Certainly his hunting companions, Quimby and Lathrop, would have been the last to foresee the terrible roles they and Turnow were going to play in the West’s strangest manhunt.
From the beginning, John Turnow was admittedly different — a silent sort of youngster, always at odds with his parents and teachers. His mother was a determined woman who vowed that her only son was going to amount to something more than the local louts who had no higher ambitions than to drink up the proceeds of their seasonal employment in the sawmills or timber tracts, and to hunt when they were sober. It was a blow to her when he showed no interest in education.

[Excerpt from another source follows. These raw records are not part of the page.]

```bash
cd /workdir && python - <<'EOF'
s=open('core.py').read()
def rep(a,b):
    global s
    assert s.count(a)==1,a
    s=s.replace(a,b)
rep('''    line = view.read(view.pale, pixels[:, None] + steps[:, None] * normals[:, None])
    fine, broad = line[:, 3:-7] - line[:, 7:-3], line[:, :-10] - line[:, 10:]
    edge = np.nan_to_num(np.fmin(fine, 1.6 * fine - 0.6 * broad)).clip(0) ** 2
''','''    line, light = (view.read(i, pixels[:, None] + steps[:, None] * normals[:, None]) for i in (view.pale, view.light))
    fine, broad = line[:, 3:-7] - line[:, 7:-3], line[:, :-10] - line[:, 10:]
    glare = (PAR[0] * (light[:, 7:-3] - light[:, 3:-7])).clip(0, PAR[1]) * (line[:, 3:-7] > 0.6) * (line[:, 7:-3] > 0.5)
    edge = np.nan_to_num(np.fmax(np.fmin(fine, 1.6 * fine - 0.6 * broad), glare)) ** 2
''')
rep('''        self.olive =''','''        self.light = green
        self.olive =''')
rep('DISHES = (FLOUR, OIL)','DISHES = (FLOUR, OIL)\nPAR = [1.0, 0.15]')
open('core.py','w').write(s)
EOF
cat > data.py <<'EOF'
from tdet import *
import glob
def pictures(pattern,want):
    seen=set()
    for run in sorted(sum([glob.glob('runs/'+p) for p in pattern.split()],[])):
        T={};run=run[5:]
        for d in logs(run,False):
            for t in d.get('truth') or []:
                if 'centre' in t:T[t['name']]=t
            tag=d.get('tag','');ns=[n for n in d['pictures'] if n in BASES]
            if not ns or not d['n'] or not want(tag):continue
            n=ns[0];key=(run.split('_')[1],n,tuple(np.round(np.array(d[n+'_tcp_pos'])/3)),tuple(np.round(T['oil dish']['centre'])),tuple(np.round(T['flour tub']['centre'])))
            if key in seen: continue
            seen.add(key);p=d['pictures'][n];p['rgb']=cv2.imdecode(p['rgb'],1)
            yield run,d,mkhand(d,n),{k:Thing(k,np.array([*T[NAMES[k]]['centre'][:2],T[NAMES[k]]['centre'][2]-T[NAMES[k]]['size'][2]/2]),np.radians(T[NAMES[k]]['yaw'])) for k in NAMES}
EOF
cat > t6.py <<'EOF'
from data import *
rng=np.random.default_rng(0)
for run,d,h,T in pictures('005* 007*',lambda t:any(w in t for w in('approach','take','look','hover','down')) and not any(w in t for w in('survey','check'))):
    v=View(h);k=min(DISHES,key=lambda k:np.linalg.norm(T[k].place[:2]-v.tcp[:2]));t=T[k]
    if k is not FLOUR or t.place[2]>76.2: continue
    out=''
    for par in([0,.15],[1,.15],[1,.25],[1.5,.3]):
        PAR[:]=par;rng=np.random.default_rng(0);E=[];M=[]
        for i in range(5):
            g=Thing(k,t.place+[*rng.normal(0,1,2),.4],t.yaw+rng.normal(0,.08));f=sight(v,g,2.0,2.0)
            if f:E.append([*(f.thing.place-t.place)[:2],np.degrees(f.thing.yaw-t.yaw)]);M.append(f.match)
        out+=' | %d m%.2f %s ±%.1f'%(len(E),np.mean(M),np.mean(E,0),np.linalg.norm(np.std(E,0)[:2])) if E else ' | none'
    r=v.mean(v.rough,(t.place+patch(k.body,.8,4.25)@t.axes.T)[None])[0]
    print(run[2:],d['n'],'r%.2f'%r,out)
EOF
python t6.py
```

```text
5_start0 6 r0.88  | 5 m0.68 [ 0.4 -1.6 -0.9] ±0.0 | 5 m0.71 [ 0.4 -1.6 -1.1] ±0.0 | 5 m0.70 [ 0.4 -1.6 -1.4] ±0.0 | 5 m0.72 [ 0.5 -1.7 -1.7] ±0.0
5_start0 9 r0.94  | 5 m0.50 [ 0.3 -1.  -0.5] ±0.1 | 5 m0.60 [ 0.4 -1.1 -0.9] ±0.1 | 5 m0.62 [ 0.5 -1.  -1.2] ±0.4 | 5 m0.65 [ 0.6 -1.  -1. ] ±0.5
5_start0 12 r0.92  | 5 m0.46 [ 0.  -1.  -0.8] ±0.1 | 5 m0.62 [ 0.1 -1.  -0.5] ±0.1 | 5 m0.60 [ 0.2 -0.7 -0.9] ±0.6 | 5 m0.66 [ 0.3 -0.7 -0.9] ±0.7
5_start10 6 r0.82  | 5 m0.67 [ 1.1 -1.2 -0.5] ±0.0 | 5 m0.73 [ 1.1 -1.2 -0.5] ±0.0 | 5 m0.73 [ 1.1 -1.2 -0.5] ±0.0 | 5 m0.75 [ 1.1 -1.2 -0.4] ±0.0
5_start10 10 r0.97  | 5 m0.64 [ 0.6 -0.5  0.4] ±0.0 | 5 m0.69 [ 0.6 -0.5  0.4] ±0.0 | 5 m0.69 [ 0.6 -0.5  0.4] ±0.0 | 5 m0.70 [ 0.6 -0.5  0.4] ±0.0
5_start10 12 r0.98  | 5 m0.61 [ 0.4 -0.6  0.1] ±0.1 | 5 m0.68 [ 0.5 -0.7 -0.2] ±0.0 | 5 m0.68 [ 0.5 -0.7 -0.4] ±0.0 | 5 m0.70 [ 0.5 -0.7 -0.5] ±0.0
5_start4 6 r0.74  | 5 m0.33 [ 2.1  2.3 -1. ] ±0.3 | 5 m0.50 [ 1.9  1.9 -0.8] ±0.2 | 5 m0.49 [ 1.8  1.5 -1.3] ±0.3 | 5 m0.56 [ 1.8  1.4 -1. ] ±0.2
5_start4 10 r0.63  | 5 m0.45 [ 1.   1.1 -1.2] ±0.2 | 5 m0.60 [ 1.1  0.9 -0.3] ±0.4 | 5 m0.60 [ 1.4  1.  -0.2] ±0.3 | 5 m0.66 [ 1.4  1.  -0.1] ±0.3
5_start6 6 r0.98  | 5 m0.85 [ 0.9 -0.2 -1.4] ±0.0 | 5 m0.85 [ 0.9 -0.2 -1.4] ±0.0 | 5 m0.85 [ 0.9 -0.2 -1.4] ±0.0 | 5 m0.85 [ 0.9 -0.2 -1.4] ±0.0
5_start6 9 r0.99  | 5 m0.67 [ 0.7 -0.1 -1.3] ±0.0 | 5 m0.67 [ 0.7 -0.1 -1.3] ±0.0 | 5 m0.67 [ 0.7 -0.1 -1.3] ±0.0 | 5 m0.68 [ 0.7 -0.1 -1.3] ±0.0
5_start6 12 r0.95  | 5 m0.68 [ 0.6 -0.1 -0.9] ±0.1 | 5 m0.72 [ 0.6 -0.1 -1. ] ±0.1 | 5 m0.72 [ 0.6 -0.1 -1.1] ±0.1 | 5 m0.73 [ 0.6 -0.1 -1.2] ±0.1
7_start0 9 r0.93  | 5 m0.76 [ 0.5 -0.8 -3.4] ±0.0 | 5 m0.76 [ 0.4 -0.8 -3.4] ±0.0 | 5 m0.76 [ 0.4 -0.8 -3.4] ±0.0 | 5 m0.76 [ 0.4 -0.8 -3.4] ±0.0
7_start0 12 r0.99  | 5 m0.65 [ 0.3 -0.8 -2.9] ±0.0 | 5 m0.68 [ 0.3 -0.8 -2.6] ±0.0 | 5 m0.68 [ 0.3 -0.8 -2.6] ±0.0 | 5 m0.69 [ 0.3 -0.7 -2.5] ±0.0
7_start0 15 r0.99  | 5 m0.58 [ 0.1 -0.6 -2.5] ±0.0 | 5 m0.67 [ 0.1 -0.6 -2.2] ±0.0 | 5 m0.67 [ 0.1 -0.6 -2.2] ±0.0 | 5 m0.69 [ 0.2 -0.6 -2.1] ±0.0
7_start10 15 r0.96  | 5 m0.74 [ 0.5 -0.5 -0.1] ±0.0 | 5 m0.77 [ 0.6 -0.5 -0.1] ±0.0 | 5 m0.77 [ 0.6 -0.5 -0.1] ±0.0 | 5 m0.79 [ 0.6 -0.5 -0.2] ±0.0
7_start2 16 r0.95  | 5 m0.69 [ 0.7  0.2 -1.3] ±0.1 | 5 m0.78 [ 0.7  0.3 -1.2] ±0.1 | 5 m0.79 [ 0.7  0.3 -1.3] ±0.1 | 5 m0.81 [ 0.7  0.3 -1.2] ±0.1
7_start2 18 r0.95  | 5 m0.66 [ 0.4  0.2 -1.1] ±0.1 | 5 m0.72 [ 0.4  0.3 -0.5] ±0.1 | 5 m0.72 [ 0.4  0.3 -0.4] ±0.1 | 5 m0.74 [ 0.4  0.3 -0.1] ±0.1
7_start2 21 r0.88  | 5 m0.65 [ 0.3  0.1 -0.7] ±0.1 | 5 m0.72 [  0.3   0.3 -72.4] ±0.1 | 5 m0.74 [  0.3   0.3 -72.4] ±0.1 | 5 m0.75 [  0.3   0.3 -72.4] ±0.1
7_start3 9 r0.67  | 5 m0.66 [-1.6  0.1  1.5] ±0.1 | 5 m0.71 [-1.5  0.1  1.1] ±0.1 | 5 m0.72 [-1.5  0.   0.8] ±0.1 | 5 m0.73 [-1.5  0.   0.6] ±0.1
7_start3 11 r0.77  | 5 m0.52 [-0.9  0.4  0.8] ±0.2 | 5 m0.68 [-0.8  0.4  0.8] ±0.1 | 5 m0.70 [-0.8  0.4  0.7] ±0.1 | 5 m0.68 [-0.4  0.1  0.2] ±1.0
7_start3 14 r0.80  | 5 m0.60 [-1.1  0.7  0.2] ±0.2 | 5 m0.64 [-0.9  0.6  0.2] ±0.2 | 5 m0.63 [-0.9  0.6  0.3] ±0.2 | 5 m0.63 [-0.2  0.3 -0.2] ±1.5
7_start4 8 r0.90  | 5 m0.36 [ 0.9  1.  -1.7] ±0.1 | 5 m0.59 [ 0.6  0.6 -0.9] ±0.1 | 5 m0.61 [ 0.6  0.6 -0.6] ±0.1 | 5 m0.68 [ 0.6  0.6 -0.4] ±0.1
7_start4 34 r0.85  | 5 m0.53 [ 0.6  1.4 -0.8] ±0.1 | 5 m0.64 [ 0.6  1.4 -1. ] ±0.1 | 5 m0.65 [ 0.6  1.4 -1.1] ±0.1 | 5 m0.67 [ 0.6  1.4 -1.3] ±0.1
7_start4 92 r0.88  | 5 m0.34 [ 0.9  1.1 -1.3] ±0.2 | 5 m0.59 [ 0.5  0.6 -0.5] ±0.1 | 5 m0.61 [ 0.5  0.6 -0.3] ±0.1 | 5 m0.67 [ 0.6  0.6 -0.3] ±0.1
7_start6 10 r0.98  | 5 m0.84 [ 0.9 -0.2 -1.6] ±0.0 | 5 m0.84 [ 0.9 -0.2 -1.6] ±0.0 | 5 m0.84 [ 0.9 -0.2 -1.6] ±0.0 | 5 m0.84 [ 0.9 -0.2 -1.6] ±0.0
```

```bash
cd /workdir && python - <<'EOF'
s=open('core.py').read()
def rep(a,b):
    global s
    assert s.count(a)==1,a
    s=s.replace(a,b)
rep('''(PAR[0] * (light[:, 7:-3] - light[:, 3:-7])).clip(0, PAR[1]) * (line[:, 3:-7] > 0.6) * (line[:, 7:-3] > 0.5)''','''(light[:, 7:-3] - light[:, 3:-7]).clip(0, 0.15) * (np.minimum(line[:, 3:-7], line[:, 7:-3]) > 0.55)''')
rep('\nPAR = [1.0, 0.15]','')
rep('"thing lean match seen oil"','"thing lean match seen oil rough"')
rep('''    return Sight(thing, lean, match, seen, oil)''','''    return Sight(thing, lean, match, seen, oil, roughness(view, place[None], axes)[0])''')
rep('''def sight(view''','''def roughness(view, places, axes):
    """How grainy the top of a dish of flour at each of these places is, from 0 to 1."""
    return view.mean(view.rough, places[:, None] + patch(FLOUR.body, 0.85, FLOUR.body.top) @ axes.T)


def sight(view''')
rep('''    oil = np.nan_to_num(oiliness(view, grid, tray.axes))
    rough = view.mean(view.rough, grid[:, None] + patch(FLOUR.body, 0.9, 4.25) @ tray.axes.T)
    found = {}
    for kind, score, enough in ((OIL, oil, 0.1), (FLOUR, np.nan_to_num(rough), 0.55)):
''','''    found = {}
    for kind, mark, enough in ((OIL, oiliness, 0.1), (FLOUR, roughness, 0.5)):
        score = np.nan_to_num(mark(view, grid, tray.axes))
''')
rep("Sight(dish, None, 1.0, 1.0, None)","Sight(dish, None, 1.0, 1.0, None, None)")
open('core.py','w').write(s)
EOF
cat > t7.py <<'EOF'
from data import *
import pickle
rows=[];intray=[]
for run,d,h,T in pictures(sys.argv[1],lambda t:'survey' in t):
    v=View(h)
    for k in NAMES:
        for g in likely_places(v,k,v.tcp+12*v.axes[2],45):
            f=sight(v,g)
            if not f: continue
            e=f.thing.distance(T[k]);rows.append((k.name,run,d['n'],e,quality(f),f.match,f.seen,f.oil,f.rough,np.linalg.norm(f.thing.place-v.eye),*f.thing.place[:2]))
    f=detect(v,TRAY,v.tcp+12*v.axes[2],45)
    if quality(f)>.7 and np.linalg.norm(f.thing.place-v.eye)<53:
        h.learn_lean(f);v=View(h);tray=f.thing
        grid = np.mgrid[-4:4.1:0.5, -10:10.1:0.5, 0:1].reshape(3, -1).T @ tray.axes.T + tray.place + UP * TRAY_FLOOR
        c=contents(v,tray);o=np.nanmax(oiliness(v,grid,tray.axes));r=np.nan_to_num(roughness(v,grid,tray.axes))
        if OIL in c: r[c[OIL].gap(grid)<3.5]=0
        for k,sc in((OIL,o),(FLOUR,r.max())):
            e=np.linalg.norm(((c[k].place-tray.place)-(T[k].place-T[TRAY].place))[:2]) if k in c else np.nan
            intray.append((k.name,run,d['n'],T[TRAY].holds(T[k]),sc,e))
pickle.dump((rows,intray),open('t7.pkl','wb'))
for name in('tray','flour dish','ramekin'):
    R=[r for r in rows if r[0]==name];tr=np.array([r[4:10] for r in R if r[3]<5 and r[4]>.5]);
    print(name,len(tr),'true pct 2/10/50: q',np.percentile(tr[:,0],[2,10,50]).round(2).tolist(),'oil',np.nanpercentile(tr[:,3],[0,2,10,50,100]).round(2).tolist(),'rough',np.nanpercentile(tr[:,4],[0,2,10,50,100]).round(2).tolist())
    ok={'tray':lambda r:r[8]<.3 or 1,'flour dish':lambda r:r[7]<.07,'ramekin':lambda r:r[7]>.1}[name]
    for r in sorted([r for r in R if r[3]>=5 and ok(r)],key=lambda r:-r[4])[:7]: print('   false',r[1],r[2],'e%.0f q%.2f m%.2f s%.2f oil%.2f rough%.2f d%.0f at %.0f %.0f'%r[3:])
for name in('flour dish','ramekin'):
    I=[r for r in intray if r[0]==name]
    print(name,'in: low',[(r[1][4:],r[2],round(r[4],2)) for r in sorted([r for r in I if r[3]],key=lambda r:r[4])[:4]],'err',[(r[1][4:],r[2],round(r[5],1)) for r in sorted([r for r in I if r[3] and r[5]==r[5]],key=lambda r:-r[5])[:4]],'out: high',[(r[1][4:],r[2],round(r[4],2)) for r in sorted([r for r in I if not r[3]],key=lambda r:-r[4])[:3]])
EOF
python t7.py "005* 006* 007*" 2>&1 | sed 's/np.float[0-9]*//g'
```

Exasperated teachers complained that, on the increasingly rare occasions when he showed up at all, he would sit staring out the window, not hearing a word they were saying.
More and more John would come drifting home after dark, always giving the same answer to angry questions about where he’d been. “In the woods,” he would reply. Turnow didn’t tell his parents, as he did a few trusted playmates, about the things he’d seen there; about how, if you knew how, you could follow a bear’s tracks, even through the two-inch-thick moss covering the rain forest, and how you could make a chickaree squirrel come right to you if you made a kind of shrill, chattering call.
John was as bitter a disappointment to his father as he was to his mother. The elder John Turnow was a stern, red-faced man who, by dint of dawn-to-dusk labor, had turned a run-down stump farm near the town of Montesano into one of the best agricultural properties in the county. But he just couldn’t keep his son at the farm chores. The boy’s moonstruck fascination with the wildlife in the woods grew, and having the daylights whaled out of him only created a sullen resentment of his parents and of authority in general.
Nobody tried to stop the youth when he quit school at 14 and took to the woods for weeks at a stretch. By the time he was 16, and already nearly six feet tall, local hunters were hiring him as a guide. Turnow knew every corner of the southern section of Olympic Peninsula, and sometimes ventured far north to the towering mountains of what is now Olympic National Park. He fished and explored every stream of the many that tumbled toward the sea in this region of heavy rainfall, though it was the Satsop he liked best.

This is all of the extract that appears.